Hé, Sarkozy, et la fraude fiscale?
Un oubli d'importance pour le président-candidat, surtout à se prétendre celui du peuple qui lui trime durement sur la mère-patrie: l'évasion fiscale. Et sur toutes les chaînes de télé où Nicolas Sarkozy s'installe avec complaisance, on oublie aussi de le questionner sur ce sujet. Pourtant, celui qui fut son ministre du Budget, j'ai nommé Eric Woerth, avait brandi devant les caméras une feuille de 3 000 noms, promettant les feux de l'enfer sur ces mauvais contribuables français exilés hors de la mère-patrie. On allait mettre les agents du fisc dans leurs pattes (du moins ceux que la coupe sombre dans la fonction publique avait épargné) et un sang impur allait abreuver nos sillons (du moins aurait renforcé le trésor public). Et puis, plus rien, comme si les 3 000 fraudeurs n'avaient jamais existé. Bon, c'est vrai, monsieur Woerth avait d'autres soucis avec l'ex-patronne de son épouse, ou avec un golf et un hippodrome, ce qui le fit barrer du gouvernement des privilégiés qui voulait rester plus blanc que neige (le regard fixé sur la réélection de celui qui le faisait vivre depuis l'Elysée et son cercle de potes du CAC 40).
Alors, on a allumé des contre-feux. Haro contre les assistés sociaux: ce fut Laurent Wauquiez, descendant de gros industriels et ministre en exercice qui s'y colla le premier. Il eut un prompt renfort de Le Pen fille qui y ajouta sa touche culturelle en ce qui concerne les immigrés venant croquer le peu qu'on donne aux gaulois de souche. Claude Guéant, chef de la police et de la bonne civilisation qu'il faut à la France, de renchérir. Il n'eut pas trop à forcer: le conseiller en communication de l'Elysée n'est autre qu'un ex-journaliste de Minute, feuille de l'extrême-droite qui ouvrit ses colonnes à Mariani, ministre des Transports de la République française.
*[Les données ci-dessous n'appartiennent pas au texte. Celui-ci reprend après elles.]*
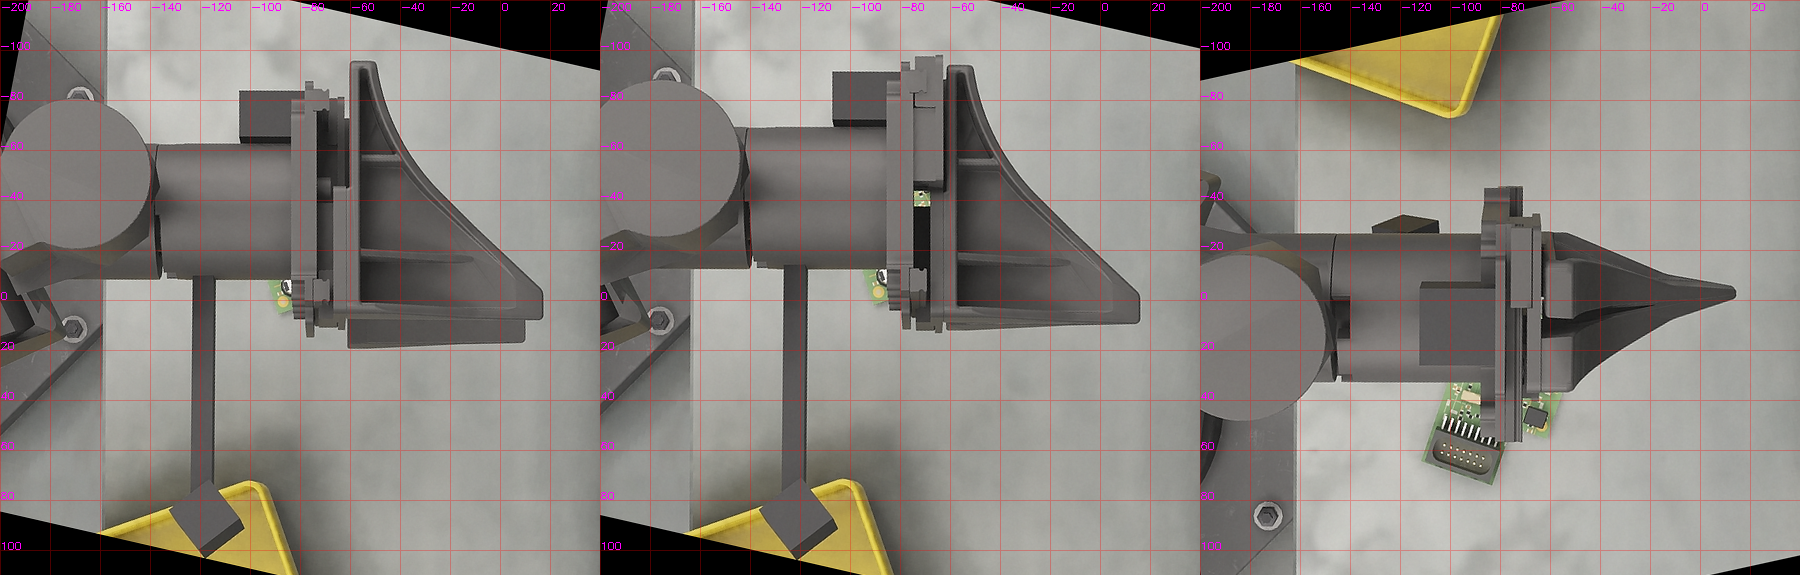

Un pincée de halal, un quota par-ci, la délinquance roumaine par-là, plus d'autres horreurs xénophobes, la boucle était bouclée et l'artillerie lourde pouvait tonner.
Oui, mais la fraude fiscale, les 3 000 noms de Woerth, où en est le gouvernement, aurait dû s'interroger la presse libre et non faussée. Non, Nicolas Sarkozy proposait que l'on disserte sur la fraude sociale, celle qui, pillant les finances publiques, est responsable de nos malheurs. Et dans tout l'hexagone, les députés UMP s'attelèrent à battre les estrades pour cela. A Mantes-la-Jolie, la député sortante, Cécile Dumoulin, se fit aider par un autre député sortant, lui de la Droite populaire (l'extrême-droite de l'UMP, c'est dire). Et tout un bazar de mensonges d'être mis sur la place publique: les cartes vitale louées à l'année, des zigues touchant 40 fois le RSA (au risque de se faire imposer à l'ISF?), toute une équipe de foot touchant l'allocation d'adulte handicapé (pas celle du PSG), les Chinois qui ne meurent pas dans le 11e arrondissement de Paris pour que la famille palpe les allocations, jusqu'aux profs absents tout le mois de mai pour cause de ponts et d'arrêts maladie... Du grand guignol, quoi!
Pendant ce temps, le produit de l'impôt sur les sociétés dégringole en France, d'après les sources du ministère des Finances: 50,8 milliards en 2007 pour 39,1 en 2011, alors que les profits du CAC 40 ont explosé. Pendant ce temps, les exilés fiscaux français se repaissent en Suisse, au Luxembourg ou en Belgique pour ne citer que nos proches voisins. Pendant ce temps, les banques françaises disposent de dépôts de dizaines de milliards d'euros dans les paradis fiscaux. Et GDF, dont l'Etat est actionnaire à 30%, d'ouvrir une succursale au Luxembourg qui "répond à un schéma d'optimisation fiscale" (Voilà c'est dit!).
Ce flux d'argent caché, souvent sale de la spéculation, fabrique des profits insensés pour un petit nombre et impose l'austérité, la faim, la guerre et la mort au reste de la planète. Est-ce ainsi que les peuples doivent vivre?